Morgan was also involved in a slightly more dangerous activity. Wallace said he remembers his friend as being an elegant and sophisticated student, but also as being a bit of a daredevil. He used to go night-climbing, a sport picked up from Oxford or Cambridge students. The students involved would climb buildings, such as the many towers on the Yale campus, at night without ropes or supports. Eventually, they progressed to other, more difficult buildings, like St. John the Divine in New York.

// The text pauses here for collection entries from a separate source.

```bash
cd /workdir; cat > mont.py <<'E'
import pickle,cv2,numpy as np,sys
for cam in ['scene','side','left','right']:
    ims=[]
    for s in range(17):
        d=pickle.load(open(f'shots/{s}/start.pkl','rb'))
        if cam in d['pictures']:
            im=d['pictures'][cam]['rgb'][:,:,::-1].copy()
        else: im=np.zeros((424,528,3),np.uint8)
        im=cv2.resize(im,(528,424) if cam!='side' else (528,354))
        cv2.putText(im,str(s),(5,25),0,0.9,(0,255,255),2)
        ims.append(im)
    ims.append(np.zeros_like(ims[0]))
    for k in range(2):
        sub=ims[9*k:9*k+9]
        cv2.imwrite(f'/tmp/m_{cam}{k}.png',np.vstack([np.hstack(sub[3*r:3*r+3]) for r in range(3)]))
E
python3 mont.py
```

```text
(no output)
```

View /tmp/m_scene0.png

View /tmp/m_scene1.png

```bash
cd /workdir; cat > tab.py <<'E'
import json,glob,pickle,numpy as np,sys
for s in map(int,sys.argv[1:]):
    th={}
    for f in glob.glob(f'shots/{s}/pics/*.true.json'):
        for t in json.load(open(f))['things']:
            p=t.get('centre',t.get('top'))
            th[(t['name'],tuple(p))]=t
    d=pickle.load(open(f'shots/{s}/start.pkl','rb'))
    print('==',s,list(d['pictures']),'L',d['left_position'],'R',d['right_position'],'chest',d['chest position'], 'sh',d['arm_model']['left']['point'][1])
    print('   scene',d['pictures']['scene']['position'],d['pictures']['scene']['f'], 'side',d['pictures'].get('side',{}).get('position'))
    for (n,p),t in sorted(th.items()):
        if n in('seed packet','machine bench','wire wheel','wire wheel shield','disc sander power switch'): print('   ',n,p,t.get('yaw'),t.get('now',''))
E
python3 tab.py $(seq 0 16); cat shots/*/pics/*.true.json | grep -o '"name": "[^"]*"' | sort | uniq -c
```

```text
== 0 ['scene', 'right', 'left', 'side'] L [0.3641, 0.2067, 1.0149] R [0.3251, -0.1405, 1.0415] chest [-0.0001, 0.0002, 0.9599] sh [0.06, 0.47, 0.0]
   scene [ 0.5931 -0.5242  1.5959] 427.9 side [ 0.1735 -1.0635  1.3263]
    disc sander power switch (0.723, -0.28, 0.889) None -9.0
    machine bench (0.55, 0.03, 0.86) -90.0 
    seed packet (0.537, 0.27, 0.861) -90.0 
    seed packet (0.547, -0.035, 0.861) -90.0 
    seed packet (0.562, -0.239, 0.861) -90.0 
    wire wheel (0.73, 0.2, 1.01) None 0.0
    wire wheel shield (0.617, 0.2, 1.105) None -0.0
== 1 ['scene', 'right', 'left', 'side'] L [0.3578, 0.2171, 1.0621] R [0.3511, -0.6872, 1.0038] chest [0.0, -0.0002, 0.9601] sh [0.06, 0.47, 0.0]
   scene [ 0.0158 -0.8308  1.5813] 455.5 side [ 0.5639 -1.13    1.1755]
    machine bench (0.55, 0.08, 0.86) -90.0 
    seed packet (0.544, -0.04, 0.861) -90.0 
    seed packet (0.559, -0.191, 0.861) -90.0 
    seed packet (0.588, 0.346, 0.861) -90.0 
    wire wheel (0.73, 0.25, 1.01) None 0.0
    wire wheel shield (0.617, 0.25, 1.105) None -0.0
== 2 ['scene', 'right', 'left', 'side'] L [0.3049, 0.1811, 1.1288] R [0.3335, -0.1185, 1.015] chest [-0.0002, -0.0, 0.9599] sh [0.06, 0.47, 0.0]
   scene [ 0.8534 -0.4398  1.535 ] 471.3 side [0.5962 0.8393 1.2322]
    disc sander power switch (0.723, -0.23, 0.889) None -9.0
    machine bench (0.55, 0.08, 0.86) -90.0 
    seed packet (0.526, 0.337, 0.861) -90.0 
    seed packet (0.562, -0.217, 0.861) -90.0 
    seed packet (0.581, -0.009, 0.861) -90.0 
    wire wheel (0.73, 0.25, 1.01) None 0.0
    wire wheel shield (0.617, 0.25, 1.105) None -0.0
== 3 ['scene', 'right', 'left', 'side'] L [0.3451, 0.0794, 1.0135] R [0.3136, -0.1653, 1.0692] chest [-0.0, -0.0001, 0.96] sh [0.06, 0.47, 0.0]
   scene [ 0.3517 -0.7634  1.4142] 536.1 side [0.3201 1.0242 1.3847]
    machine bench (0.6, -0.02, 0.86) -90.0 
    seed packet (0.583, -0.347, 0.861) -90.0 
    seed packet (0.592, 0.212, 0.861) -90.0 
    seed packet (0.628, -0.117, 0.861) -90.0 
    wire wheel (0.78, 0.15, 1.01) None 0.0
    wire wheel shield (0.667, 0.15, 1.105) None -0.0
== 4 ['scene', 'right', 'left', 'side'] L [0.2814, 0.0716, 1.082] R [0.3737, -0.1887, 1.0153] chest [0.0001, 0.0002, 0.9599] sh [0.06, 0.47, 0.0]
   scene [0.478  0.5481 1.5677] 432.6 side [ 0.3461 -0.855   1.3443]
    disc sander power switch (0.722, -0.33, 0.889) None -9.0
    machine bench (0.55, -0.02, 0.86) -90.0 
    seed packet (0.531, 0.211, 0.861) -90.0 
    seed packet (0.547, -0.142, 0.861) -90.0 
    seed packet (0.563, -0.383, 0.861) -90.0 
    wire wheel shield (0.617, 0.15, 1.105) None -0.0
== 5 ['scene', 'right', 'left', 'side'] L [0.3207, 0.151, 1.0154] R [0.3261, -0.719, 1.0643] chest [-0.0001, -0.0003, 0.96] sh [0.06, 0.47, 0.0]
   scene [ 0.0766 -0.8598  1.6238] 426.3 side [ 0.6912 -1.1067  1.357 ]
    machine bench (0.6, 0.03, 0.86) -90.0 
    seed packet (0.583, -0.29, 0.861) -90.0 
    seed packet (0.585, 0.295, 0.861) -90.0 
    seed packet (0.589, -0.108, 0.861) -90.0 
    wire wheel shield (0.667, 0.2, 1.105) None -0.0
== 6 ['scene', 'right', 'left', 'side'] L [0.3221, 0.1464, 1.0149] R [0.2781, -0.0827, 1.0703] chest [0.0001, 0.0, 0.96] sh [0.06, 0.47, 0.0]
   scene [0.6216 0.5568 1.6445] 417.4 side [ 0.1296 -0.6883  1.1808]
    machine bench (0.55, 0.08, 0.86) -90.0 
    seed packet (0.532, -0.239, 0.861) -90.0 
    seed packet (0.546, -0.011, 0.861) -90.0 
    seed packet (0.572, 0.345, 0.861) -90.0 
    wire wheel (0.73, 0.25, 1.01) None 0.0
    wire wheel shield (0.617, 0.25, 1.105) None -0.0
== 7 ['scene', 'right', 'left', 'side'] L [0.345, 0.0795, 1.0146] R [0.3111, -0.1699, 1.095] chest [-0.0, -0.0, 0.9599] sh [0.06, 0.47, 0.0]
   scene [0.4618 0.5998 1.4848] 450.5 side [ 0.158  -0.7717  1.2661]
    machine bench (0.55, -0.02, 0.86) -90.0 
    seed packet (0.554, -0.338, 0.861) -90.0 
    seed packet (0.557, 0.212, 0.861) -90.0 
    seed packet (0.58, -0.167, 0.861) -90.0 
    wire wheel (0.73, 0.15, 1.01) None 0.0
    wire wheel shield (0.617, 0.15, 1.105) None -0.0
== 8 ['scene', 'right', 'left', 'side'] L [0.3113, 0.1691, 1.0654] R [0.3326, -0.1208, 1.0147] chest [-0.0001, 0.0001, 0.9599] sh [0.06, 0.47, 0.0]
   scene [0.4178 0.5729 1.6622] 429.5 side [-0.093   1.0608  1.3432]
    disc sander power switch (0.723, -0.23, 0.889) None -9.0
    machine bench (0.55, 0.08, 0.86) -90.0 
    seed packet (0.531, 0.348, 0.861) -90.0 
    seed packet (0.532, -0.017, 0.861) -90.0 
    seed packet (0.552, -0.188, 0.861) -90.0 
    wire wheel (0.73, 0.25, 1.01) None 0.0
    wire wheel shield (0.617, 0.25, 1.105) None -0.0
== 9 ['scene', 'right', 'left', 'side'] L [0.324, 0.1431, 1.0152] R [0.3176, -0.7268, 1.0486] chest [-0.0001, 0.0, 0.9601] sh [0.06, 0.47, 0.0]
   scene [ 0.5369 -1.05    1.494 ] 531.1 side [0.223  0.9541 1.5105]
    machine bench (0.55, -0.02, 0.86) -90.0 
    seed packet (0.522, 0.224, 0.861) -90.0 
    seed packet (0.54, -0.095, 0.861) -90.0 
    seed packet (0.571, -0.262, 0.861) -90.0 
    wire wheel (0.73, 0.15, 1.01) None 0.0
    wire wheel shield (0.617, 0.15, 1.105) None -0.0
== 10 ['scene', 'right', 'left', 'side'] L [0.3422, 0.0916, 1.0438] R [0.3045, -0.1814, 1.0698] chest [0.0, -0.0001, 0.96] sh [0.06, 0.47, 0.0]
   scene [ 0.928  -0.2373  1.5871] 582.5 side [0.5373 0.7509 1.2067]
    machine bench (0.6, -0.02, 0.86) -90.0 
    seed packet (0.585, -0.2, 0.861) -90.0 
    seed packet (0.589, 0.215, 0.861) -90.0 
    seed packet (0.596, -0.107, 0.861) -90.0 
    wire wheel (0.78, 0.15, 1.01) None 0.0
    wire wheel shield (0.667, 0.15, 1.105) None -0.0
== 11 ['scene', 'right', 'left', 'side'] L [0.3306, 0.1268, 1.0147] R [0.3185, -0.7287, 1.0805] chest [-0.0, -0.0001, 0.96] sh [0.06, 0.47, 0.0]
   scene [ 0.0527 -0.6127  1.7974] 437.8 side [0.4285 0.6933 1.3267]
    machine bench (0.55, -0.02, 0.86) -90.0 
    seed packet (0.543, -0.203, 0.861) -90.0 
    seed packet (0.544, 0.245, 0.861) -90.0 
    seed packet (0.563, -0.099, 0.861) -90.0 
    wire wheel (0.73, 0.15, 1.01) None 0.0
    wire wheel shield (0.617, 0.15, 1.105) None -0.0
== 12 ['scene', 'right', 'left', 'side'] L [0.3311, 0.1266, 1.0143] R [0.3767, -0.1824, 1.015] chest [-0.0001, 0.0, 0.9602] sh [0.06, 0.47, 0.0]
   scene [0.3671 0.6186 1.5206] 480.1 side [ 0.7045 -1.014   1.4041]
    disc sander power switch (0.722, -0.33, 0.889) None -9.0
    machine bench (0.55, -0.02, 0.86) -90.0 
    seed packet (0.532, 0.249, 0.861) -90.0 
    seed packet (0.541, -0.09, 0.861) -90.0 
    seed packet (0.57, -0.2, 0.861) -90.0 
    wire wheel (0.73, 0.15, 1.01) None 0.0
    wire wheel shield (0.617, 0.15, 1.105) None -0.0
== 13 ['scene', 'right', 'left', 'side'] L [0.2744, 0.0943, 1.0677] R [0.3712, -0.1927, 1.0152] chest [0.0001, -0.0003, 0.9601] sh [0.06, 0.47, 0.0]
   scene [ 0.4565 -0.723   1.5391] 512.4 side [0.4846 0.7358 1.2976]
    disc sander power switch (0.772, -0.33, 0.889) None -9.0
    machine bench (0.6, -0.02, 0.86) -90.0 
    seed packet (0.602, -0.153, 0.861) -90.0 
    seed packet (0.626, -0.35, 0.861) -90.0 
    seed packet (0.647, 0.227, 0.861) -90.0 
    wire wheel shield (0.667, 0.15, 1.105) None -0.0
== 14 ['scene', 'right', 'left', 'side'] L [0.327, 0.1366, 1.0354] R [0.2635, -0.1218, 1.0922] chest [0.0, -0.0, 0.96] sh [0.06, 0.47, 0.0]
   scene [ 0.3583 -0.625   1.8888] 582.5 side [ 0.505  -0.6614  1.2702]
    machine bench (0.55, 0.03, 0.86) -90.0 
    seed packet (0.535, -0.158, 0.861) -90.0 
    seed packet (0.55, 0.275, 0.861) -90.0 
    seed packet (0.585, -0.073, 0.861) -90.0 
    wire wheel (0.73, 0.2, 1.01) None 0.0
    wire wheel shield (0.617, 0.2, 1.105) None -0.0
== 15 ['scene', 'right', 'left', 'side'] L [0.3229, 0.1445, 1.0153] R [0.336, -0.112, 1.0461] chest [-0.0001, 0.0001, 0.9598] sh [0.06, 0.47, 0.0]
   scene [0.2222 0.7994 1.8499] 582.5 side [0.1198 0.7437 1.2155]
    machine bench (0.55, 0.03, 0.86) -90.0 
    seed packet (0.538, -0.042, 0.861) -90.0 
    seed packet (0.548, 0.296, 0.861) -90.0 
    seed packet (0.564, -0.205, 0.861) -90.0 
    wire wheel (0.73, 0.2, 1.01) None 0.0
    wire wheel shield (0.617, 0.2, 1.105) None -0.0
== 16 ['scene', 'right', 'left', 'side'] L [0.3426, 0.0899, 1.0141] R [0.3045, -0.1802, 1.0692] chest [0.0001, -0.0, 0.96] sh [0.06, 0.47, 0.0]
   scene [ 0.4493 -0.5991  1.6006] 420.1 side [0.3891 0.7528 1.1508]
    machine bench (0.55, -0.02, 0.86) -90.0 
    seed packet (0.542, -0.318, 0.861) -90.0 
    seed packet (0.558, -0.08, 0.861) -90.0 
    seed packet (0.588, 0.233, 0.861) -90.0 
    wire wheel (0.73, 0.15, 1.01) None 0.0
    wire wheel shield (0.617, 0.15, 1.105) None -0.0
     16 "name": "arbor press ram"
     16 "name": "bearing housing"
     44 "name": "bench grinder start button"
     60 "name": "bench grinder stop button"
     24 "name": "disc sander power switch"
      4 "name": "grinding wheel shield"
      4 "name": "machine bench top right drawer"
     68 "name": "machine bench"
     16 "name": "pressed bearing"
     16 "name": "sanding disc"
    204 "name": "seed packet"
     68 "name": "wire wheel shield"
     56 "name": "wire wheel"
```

After graduating from Yale, Morgan attended journalism school at Columbia University. Upon completion, he was hired by Frank Murphy, the former editor of the Worcester Telegram, and began working there within a week. He said he loved the excitement of watching the papers come up off of the press. But Morgan could not enjoy it for long — he soon found out he had been drafted.

Upon telling his boss he had been drafted, Morgan said he remembers Murphy’s reply: “I’ve lost a lot of men for a lot of reasons, but this is the first time I’ve lost a man to the French army.”

Hendon Chubb ’54, Morgan’s best man at his wedding, spent two weeks in the south of France with Morgan just before he departed for Algeria. He said Morgan did not want to fight, but he knew that he had to go.

Morgan said he thought being bilingual and having graduated from Yale might help him land a job as a translator instead of fighting, but he was turned down. He did make some friends at the American consulate, but even that eventually got him into trouble when he was suspected of being an American agent.

Overall, Morgan said he found there was little he learned at Yale that could have helped him in Algeria.

“It was a completely different world,” he said.

After an “awful experience” fighting in the country and working in Algiers during the war, he said he was all the more motivated to return to the United States. After his army service ended, he returned home and got a job with the Associated Press in New York.

Since coming back from Algiers, Morgan has written 18 books and has won the Pulitzer Prize for Local Reporting for his account of the death of Leonard Warren on the stage of the Metropolitan Opera. He changed his name from de Gramont, the name he went by during his years at Yale, to the anagram Ted Morgan.

“My Battle of Algiers” has seen some acclaim from critics. A review from Publisher’s Weekly praised the memoir for its biting realism and its importance to modern history, saying “anyone interested in the origins of modern terrorist tactics will benefit from his recollections.”

But other sources criticize the connection Morgan makes in the introduction between Algiers and Iraq. A review that ran in the Washington Post in March calls this connection a “brief, tediously obvious and unnecessary attempt to connect the dots between the battle of Algiers and the current American conflagration in Iraq.”

Chubb said that while Morgan did not detail his experience in Algiers with him after he returned, he could see it had affected Morgan profoundly.

“It was clearly something that shook him and jarred him enormously,” he said.